Your guess introduces an interesting perspective on why the Twitter epoch might include those specific milliseconds. Here's how that could work:
- **Scheduled Tweets Marker**:
- If Twitter uses a specific millisecond value, like 343ms, as a marker for scheduled tweets, setting the epoch to end in `657` milliseconds could be part of an offset calculation. When a tweet is scheduled, its ID might be generated with this marker, ensuring that all scheduled tweets for a given minute share a common millisecond part, which could be `343ms` in this case.
- **ID Generation Logic**:
- When generating IDs for scheduled tweets, Twitter might do something like:
- For real-time tweets, use the actual current timestamp down to the millisecond.
- For scheduled tweets, use the scheduled time's minute but set the seconds to `00` and milliseconds to `343` (or another fixed value) to distinguish them from real-time tweets.
- This would mean that if a tweet is scheduled for `10:00 AM`, its ID would reflect `10:00:00.343` regardless of the exact millisecond it was scheduled.
- **Epoch Offset**:
- By choosing an epoch that ends in `657ms`, Twitter could be aligning their system so that when these scheduled tweet markers are applied, the resulting ID still maintains some level of temporal order or uniqueness.
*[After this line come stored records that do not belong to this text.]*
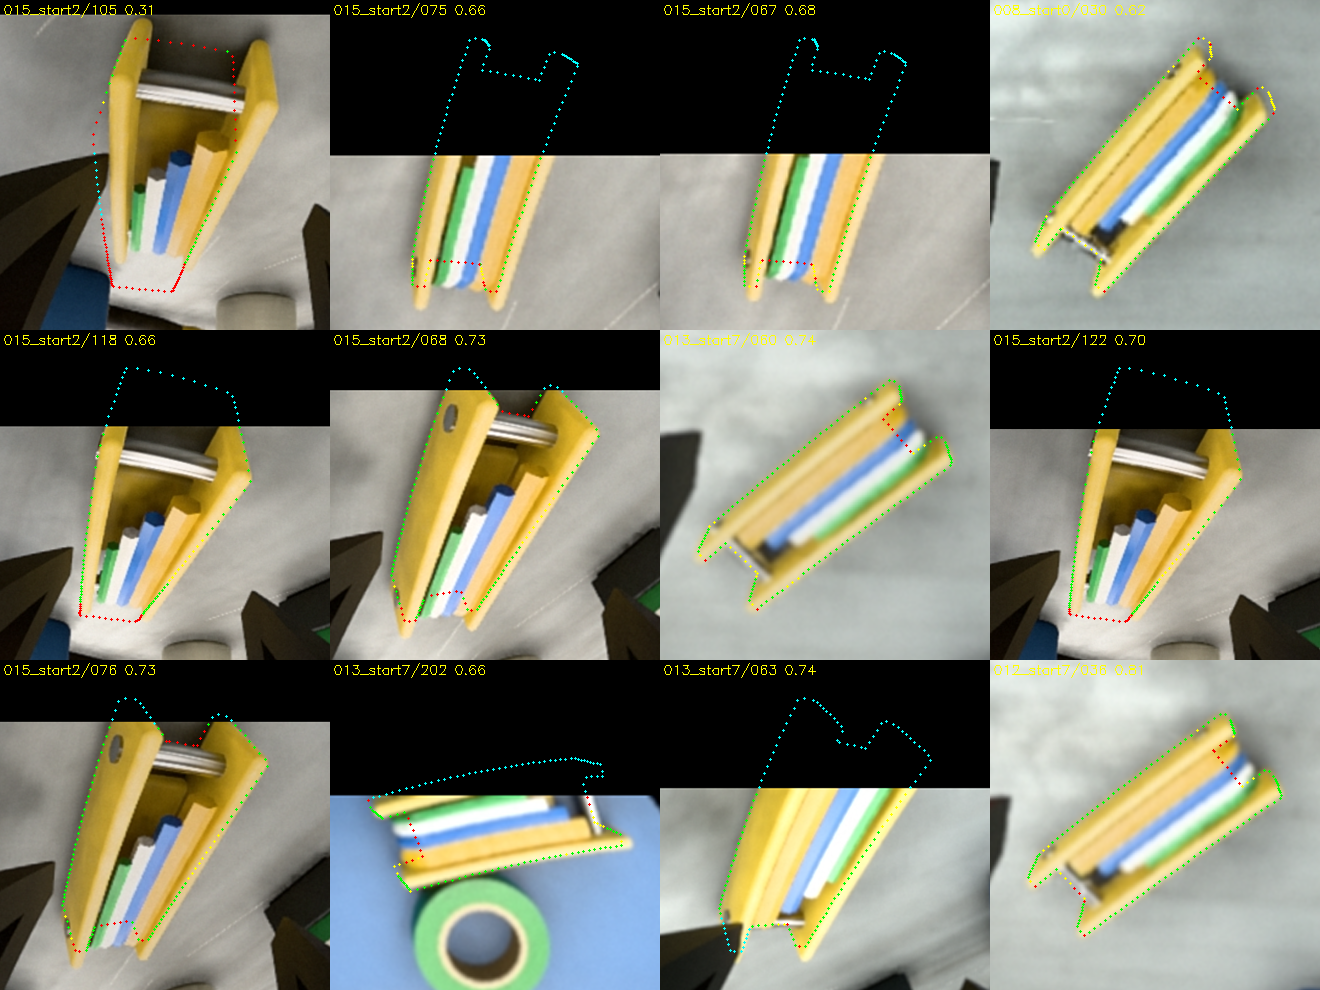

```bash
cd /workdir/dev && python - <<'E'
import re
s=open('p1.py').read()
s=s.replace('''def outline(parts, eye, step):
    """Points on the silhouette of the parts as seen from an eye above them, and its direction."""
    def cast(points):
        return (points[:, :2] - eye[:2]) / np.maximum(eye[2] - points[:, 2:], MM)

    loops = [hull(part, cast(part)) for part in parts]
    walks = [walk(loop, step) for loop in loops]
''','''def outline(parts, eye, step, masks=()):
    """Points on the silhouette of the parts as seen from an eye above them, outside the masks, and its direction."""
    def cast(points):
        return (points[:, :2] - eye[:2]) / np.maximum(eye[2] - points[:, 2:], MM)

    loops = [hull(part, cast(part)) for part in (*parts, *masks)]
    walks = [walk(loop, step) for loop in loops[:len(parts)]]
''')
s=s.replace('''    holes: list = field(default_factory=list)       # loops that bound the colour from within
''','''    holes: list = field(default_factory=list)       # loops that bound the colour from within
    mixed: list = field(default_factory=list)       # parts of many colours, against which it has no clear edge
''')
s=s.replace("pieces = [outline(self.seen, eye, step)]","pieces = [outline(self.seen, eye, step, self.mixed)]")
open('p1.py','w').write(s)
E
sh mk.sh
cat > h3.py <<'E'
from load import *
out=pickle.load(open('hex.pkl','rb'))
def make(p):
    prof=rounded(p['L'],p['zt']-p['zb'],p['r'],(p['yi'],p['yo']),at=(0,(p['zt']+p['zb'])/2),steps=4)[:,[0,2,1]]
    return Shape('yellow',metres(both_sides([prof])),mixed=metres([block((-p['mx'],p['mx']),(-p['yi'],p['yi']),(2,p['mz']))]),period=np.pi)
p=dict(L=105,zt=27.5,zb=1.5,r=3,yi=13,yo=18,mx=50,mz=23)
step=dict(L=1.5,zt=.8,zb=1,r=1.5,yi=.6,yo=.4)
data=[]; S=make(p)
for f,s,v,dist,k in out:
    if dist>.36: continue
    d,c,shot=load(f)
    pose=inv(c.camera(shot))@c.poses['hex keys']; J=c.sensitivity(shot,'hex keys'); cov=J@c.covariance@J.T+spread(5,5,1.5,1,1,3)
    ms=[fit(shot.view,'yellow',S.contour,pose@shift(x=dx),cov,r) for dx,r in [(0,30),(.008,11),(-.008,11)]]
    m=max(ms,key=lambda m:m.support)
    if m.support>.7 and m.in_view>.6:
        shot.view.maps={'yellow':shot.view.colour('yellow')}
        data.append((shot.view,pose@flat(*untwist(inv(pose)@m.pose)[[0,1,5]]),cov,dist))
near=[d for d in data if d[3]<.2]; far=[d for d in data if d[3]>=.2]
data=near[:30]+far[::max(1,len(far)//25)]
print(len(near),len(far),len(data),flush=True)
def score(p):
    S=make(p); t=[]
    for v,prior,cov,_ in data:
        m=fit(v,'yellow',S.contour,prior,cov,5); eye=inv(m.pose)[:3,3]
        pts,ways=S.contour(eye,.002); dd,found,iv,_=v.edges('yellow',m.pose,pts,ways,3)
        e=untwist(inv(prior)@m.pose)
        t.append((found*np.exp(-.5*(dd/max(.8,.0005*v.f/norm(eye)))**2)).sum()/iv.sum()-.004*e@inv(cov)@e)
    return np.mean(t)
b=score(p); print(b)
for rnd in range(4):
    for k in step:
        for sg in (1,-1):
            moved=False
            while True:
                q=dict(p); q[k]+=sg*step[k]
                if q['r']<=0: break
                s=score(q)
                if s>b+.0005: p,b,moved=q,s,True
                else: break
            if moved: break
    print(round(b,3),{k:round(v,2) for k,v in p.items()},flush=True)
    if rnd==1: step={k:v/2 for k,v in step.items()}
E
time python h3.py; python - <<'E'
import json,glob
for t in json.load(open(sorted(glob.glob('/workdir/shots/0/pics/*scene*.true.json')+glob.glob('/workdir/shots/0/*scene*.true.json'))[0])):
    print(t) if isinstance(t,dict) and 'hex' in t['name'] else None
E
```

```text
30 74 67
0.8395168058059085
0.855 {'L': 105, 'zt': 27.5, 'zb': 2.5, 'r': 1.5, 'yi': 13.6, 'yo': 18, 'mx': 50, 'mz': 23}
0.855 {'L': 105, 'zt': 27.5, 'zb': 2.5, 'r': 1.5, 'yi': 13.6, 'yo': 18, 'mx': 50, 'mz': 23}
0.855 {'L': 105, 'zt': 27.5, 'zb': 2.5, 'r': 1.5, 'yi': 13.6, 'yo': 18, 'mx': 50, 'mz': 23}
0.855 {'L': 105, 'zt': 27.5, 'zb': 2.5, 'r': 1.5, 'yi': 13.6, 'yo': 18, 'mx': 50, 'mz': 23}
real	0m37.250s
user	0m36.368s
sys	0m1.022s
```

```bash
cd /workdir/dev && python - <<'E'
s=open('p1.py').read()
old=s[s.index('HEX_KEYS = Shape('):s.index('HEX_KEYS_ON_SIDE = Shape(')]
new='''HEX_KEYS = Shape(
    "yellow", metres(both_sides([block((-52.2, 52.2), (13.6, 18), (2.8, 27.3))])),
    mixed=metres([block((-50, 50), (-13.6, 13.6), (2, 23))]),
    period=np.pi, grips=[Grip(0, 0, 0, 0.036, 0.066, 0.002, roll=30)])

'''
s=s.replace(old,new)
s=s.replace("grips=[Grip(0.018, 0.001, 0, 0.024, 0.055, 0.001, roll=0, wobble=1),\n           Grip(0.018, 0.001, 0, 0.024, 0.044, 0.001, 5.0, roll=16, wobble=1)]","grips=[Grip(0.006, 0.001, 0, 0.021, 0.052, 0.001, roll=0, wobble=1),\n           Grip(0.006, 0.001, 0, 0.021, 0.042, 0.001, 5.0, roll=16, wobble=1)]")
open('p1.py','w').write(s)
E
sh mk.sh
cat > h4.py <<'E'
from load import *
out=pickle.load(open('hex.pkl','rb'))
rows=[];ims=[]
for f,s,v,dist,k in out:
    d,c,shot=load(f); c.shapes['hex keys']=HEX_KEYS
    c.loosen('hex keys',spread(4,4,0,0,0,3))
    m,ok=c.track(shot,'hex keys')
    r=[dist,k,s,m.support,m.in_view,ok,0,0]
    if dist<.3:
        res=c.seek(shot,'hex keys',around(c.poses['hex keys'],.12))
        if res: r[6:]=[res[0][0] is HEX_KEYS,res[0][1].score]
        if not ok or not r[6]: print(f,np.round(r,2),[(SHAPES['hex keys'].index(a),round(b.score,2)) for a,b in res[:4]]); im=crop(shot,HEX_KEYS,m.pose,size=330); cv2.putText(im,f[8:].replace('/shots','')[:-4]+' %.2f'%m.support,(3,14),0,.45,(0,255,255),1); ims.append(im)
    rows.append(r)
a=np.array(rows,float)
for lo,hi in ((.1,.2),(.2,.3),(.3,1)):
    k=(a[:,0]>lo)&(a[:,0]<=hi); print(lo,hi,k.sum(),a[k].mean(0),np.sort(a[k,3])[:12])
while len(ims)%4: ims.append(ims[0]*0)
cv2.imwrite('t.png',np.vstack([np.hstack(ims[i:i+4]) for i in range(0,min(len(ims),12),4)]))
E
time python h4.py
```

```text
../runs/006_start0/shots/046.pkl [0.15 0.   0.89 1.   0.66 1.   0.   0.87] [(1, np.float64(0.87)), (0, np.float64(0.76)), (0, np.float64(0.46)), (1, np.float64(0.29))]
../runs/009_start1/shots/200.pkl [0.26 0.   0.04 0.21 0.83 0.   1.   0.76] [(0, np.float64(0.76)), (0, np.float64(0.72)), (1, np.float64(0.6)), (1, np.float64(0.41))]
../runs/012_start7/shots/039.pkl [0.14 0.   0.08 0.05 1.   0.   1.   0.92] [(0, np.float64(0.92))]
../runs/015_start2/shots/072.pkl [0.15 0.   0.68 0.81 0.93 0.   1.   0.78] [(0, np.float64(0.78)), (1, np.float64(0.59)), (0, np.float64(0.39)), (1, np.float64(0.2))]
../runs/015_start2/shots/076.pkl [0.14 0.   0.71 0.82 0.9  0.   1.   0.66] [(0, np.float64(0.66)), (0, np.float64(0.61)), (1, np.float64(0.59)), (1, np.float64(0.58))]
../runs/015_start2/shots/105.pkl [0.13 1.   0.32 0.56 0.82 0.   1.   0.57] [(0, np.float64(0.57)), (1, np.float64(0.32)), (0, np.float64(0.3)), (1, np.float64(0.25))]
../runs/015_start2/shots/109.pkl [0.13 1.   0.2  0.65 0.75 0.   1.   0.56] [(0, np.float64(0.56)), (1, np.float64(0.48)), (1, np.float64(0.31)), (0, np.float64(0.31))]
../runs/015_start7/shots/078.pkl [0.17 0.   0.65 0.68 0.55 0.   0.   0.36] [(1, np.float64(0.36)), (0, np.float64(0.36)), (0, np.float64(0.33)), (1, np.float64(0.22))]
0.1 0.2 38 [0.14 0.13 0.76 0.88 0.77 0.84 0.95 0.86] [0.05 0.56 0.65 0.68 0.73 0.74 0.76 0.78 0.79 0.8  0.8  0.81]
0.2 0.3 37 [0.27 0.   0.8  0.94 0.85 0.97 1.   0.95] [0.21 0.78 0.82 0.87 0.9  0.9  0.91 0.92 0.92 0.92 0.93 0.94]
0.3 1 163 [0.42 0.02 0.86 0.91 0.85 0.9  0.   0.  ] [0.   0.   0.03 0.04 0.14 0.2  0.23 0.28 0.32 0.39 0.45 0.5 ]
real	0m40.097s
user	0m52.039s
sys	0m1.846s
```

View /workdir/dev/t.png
For instance:
- If the epoch was exactly on a round second, and scheduled tweets always had `343ms`, there might be an overlap or confusion with real-time tweets. By offsetting the epoch by `657ms`, they could ensure that even scheduled tweets maintain a unique position in the timeline.
- **Speculative Example**:
- Suppose the Twitter epoch is `1,288,834,974,657ms`:
- Real-time tweet at `10:00:00.500` might get an ID that reflects this actual millisecond.
- A scheduled tweet for `10:00:00` might instead use `10:00:00.343` for its ID, which, when calculated back from the epoch, would still be unique.
This approach would allow for:
- **Uniqueness**: Scheduled tweets would not conflict with real-time tweets in terms of ID generation.
- **Temporal Sorting**: Even with this fixed millisecond marker, tweets could still be sorted chronologically with some accuracy.
- **System Efficiency**: Simplifies the logic for handling scheduled versus immediate tweets.